Considerado um marco do Regionalismo, o livro de Taunay retrata com fidelidade os costumes típicos do mundo rural e as idiossincrasias de seu universo, apesar de contar com elementos também do Romantismo e do Realismo. O roteiro do diretor não abre mão de tais detalhes, utilizando-os como matéria-prima para uma trama que não se concentra apenas em uma história de amor proibido mas também como o desenho de uma época e de uma mentalidade próprias. Se Inocência parece servir apenas como um objeto - de desejo, de posse, de admiração platônica, de representação simbólica de um estado de coisas que não deve ser alterado -, a masculinidade tóxica a seu redor se desdobra em tentar, por quaisquer meios, impor sua pretensa superioridade. Não é surpresa que Inocência, criada em meio a um ambiente hostil no qual ela só tinha a opção de aceitar o que lhe era forçado, se apaixone por Cirino, um homem estudado, gentil e de modos delicados que contrastam com a bestialidade do pai, do noivo e até do anão mudo que lhe vigia dia e noite. Também não chega a surpreender que sua rebeldia romântica seja o gatilho de sua tragédia - filmada com a sutileza característica de Walter Lima Jr., sem pressa e repleta da poesia visual da câmera de Pedro Farkas, que explora a beleza juvenil e pálida de Fernanda Torres como se fosse uma estátua grega, inalcançável e fadada à desgraça.
E Fernanda, no auge da juventude - 17 anos à época da estreia do filme - já demonstra, em seu primeiro papel no cinema, a potência dramática que faria dela uma das maiores atrizes de sua geração.
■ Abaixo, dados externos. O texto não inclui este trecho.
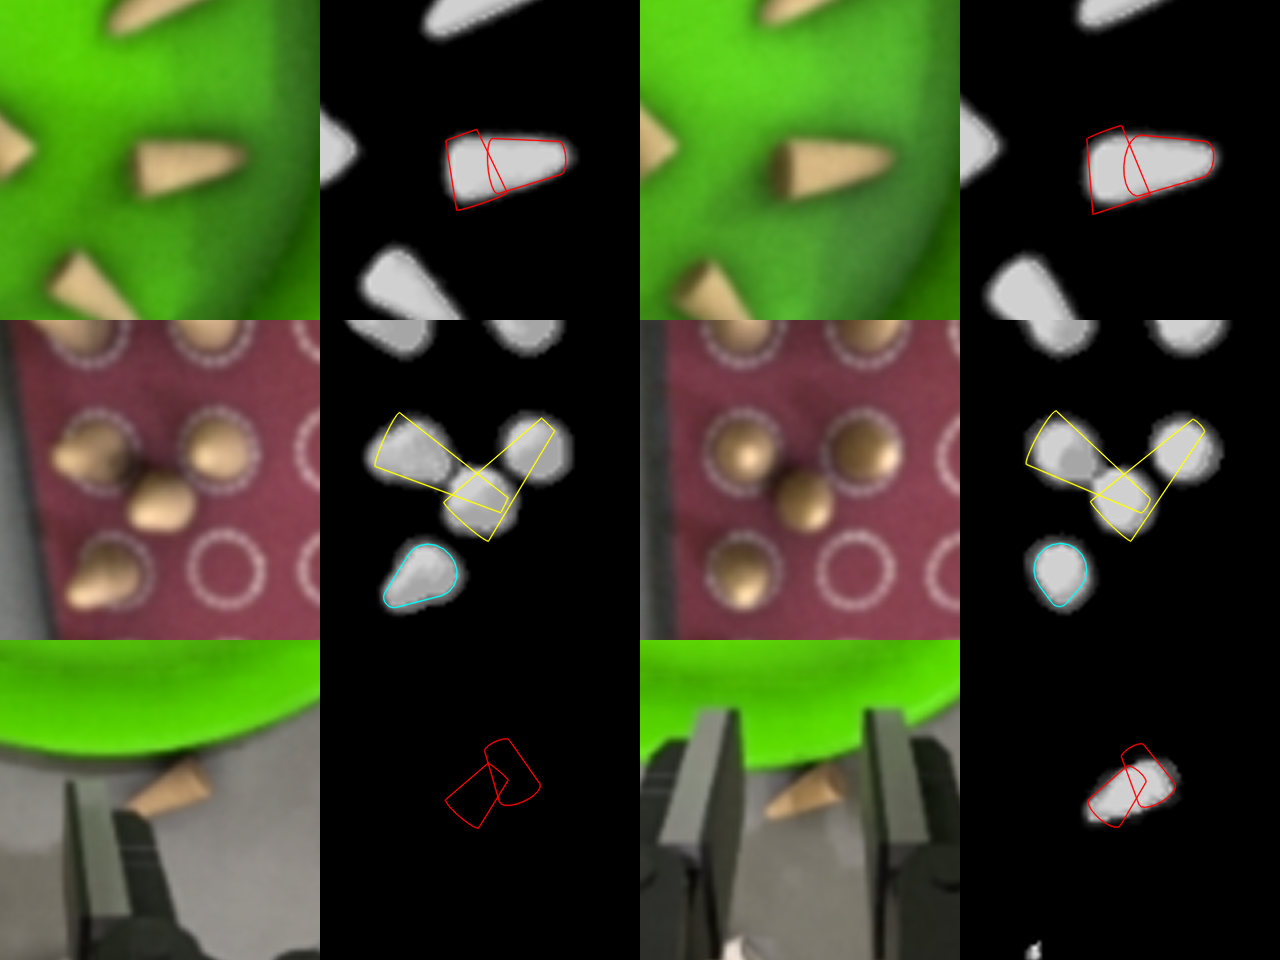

Ainda que quase silenciosa, sua Inocência é força motriz do filme, a catalisadora da trama - e seu trabalho encontra apoio no ótimo desempenho de Sebastião Vasconcelos e na elegância de Edson Celulari, dois extremos que sintetizam com eficiência a dicotomia crucial do romance de Taunay. Mesmo sem ousar na forma - a narrativa é simples e linear -, "Inocência" cumpre o que promete e entrega ao espectador uma história de amor à moda antiga, que respeita o material original e o engrandece com escolhas artísticas certeiras.